BANDUNG-Penanggulangan stunting tidak bisa mengandalkan pada satu pihak atau satu disiplin ilmu. Hal ini bisa dimengerti mengingat tingginya prevalensi dan kompleksnya masalah yang dihadapi. Pendekatan multisiplin ini menjadi sangat penting jika pemerintah menginginkan penurunan secara radikal, dari 27,6 persen pada 2019 lalu menjadi hanya 14 persen pada 2024 mendatang. Hal itu terungkap dalam webinar seri perdana yang dihelat Perwakilan Badan Kependudukan dan Keluarga Berencana Nasional (BKKBN) Jawa Barat, Senin (5/7).
Webinar menghadirkan tiga guru besar anggota Asosiasi Profesor Indonesia (API) dari tiga kampus utama Jawa Barat: Meutia Hatta Swasono dari Universitas Indonesia (UI), Hardinsyah dari IPB University, dan Hendriati Agustiani dari Universitas Padjadjaran (Unpad). Tiga guru besar tersebut menjadi bagian dari 100 profesor yang dimintai sarannya oleh BKKBN dalam upaya percepatan penurunan stunting di Indonesia.
Selain tiga profesor, webinar terlebih dahulu menghadirkan berturut-turut Kepala BKKBN Hasto Wardoyo, Wakil Gubernur Jawa Barat Uu Ruzhanul Ulum, Deputi Kepala BKKBN Bidang Pelatihan dan Pengembangan Rizal Damanik, dan Ketua Tim Penggerak Pemberdayaan dan Kesejahteraan keluarga (PKK) Jawa Barat Atalia Praratya Ridwan Kamil. Webinar dipandu Ketua Koalisi Kependudukan Indonesia (KKI) Jawa Barat Ferry Hadiyanto. “Di sinilah kerja sama antara pihak peneliti di bidang kedokteran atau kesehatan dengan bidang antropologi dapat bekerjasama. Dalam perencanaan dan pelaksanaan program gizi untuk mencegah stunting misalnya. Ilmuwan kesehatan dapat menyampaikan komunikasi kesehatan yang mudah dipahami kader dan masyarakat melalui bekerjasama dengan ilmuwan komunikasi yang mengetahui infografis yang tepat dan efektif,” ungkap Meutia Hatta.

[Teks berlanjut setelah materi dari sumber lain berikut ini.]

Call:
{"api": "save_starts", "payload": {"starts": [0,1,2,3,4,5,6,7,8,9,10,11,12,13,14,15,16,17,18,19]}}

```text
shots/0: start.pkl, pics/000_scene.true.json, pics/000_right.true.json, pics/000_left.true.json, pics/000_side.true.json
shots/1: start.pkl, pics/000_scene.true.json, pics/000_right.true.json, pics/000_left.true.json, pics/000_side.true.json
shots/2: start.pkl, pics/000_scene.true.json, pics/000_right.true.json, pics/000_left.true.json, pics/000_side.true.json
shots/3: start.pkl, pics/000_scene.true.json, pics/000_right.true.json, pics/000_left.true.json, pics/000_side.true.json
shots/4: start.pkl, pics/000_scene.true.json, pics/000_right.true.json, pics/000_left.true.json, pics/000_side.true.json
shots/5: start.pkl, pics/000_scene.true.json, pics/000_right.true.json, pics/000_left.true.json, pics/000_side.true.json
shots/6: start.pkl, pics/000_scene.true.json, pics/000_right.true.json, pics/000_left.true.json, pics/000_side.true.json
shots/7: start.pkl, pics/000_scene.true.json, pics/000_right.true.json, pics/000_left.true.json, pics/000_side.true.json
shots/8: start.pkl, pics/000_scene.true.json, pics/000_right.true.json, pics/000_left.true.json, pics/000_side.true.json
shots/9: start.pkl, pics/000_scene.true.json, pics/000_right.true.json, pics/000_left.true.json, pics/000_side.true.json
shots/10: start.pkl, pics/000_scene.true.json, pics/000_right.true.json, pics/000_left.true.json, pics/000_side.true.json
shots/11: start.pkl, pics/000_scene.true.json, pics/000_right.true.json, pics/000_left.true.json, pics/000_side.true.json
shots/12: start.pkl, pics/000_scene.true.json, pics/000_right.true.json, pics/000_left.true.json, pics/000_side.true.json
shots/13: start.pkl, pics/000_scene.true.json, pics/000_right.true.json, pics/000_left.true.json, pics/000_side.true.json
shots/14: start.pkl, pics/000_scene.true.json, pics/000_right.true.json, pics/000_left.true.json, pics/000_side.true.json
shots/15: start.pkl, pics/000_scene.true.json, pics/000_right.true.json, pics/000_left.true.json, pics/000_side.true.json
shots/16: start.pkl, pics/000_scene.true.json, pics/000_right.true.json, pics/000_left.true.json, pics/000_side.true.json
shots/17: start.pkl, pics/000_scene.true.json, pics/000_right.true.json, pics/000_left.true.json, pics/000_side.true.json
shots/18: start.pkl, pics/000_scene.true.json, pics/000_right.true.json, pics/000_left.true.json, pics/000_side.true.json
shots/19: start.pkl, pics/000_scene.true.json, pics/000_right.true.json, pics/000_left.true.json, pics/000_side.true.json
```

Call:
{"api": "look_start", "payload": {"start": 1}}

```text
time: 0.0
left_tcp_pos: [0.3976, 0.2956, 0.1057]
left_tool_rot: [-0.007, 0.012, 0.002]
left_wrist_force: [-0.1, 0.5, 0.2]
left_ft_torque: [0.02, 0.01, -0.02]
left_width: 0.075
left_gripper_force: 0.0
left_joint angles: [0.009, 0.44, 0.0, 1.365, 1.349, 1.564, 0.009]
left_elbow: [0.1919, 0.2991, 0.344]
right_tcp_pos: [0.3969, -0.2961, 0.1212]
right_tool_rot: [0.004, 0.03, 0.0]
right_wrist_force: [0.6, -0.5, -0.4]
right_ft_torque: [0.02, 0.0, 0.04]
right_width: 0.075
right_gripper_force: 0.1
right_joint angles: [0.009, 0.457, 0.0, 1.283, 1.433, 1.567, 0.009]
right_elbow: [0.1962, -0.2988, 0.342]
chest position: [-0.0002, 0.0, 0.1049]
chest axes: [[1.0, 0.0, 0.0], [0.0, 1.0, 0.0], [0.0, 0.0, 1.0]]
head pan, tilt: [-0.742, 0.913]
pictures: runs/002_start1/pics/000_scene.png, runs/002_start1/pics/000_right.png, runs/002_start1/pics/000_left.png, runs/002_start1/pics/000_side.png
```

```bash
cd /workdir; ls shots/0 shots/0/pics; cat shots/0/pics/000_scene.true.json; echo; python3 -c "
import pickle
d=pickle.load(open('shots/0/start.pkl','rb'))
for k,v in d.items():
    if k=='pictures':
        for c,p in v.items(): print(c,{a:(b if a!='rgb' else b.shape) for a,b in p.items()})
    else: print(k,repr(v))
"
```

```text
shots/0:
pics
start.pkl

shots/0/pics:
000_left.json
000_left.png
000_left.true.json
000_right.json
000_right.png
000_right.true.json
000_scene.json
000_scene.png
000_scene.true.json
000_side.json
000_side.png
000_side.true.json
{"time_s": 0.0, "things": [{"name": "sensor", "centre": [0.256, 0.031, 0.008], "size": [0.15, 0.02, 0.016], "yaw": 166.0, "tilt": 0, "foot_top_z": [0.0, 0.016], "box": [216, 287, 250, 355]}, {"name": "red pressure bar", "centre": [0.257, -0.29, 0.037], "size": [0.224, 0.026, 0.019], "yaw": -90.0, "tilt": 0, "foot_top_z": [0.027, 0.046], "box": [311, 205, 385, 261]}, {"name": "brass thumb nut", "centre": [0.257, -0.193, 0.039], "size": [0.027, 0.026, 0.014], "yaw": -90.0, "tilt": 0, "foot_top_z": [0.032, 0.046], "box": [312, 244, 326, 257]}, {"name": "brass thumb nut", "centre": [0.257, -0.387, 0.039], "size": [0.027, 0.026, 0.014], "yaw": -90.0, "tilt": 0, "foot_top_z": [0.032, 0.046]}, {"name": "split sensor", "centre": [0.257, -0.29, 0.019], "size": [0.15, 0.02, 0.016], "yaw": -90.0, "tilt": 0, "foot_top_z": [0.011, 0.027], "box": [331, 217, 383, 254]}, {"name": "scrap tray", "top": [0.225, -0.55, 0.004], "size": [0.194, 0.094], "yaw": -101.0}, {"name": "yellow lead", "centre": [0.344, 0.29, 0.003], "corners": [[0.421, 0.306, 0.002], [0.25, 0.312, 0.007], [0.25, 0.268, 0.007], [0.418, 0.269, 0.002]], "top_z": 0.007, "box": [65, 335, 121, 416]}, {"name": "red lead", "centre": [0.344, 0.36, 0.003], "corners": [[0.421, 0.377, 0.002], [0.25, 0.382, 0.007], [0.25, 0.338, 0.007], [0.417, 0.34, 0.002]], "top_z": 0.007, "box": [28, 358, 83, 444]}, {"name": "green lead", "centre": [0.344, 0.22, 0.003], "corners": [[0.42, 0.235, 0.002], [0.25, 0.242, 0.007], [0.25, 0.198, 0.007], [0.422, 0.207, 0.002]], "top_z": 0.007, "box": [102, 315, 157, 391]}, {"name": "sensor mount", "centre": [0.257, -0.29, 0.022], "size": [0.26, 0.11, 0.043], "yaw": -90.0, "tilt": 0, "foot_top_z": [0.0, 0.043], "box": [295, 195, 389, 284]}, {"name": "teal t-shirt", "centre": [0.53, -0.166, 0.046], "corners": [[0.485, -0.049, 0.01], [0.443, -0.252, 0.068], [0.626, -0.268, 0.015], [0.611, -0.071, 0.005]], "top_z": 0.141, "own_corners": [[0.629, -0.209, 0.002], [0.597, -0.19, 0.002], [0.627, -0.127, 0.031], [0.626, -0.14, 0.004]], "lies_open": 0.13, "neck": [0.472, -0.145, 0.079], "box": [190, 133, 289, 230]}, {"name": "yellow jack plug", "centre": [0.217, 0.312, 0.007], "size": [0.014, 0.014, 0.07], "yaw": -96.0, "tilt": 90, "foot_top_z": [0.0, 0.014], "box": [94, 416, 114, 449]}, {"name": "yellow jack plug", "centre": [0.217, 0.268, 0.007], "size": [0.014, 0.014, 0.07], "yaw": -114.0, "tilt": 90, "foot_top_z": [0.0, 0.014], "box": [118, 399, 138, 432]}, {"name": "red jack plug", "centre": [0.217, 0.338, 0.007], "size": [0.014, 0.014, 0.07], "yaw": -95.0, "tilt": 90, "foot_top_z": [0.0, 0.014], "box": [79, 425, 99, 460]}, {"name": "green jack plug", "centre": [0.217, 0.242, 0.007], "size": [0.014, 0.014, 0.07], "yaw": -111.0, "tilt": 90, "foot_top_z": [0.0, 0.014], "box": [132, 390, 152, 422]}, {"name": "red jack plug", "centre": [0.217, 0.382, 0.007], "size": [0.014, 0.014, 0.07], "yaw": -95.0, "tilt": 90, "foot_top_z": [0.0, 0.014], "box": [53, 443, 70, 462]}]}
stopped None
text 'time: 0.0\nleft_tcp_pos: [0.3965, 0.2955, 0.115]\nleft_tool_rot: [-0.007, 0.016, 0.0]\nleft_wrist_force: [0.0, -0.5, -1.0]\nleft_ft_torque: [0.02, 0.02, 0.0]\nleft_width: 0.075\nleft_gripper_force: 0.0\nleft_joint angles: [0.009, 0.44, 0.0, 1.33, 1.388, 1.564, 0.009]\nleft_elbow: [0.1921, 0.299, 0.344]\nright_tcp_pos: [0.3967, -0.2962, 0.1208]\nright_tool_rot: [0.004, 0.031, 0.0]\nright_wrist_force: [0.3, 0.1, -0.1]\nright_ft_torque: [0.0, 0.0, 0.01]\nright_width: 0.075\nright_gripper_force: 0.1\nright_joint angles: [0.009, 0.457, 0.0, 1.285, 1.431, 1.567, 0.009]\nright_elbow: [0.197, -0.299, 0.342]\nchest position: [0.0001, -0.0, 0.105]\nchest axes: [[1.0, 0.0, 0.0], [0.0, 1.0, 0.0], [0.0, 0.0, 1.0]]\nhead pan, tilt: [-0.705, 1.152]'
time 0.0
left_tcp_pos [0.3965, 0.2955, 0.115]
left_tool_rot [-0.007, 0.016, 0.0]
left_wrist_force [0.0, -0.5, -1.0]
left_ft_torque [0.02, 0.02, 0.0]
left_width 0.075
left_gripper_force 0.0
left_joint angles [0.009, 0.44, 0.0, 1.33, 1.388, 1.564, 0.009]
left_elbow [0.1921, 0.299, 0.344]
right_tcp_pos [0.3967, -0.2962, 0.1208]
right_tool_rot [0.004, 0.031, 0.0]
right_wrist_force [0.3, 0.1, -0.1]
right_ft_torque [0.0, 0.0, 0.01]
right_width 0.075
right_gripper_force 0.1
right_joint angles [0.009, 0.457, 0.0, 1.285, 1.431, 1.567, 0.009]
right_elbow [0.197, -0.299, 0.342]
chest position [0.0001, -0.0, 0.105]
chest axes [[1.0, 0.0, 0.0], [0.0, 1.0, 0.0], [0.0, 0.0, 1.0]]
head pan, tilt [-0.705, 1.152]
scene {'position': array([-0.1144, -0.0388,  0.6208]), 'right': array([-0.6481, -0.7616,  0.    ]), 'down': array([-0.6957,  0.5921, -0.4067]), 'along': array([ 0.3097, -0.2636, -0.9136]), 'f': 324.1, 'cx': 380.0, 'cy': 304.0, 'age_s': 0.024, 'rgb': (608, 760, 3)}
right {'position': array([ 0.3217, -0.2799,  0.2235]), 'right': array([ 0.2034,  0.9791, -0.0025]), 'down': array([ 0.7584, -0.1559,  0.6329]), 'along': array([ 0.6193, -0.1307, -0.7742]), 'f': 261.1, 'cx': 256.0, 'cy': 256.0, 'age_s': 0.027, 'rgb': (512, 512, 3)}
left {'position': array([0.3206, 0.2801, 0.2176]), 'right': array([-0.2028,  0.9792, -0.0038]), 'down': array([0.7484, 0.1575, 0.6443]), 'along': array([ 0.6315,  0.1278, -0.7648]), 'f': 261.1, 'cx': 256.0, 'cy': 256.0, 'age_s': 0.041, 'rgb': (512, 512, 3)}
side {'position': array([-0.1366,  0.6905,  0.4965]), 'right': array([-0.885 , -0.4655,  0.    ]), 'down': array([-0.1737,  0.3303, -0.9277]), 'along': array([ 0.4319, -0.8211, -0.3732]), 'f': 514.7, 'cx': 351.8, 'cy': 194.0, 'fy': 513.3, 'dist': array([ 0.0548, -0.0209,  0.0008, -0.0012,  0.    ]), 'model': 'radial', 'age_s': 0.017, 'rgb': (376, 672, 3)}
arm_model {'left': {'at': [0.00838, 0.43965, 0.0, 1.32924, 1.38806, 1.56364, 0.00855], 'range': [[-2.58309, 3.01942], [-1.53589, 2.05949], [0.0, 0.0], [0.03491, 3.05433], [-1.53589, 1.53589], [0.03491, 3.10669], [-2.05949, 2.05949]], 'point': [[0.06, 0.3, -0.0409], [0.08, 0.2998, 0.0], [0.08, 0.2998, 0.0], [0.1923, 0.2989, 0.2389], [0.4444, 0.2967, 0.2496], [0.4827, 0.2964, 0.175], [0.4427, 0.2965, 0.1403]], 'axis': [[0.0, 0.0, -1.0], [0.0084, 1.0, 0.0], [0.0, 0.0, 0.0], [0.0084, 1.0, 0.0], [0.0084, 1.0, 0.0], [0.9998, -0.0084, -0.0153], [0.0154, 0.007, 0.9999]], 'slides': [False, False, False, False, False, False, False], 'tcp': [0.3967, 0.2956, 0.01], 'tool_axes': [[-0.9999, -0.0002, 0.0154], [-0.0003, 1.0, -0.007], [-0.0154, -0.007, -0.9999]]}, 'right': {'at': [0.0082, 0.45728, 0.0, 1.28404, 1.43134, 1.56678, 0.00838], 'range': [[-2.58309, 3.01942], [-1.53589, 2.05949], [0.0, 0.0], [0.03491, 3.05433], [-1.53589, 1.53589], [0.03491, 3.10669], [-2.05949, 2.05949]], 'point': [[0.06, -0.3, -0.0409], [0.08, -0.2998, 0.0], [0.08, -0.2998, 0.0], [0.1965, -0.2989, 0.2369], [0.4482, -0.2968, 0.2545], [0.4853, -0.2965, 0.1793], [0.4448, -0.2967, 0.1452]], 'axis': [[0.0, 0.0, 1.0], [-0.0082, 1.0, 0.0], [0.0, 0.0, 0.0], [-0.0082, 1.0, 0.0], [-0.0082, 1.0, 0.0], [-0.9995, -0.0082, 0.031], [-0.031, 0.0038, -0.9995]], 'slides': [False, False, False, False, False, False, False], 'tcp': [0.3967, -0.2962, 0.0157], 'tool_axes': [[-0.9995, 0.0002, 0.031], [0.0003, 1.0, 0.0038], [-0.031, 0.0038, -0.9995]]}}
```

Baca Juga:Mitos atau Fakta? Telur Menyebabkan JerawatCara Mudah Belajar Bahasa Korea Untuk Pemula
“Kemudian, ilmuwan antropologi dapat memberi masukan mengenai aspek sosial-budaya masyarakat yang memungkinkan warga masyarakat menerima dengan baik pesan-pesan komunikasi kesehatan yang direncanakan. Sementara itu, dari ilmuwan psikologi diperlukan pemahaman mengenai tipe kepribadian masyarakat yang perlu diberi program pemenuhan gizi,” tambah guru besar Departemen Antrologi Fakultas Ilmu Sosial dan Ilmu Politik (FISIP) UI tersebut.
Secara khusus, sambung Meutia, dalam kerjasama penelitian antardisiplin terkait bidang antropologi dan bidang psikologi, ilmuwan psikologi dapat menjembatani peranan mertua dan peranan ibu dalam memutuskan pemberian makanan terbaik untuk bayi dalam periode 1.000 hari pertama kelahiran. Juga bersama-sama menemukan cara-cara mengurangi potensi konflik mental antara pihak yang berkuasa dan yang lemah (tertekan) dalam hubungan antarwarga dan rumah tangga penerima program.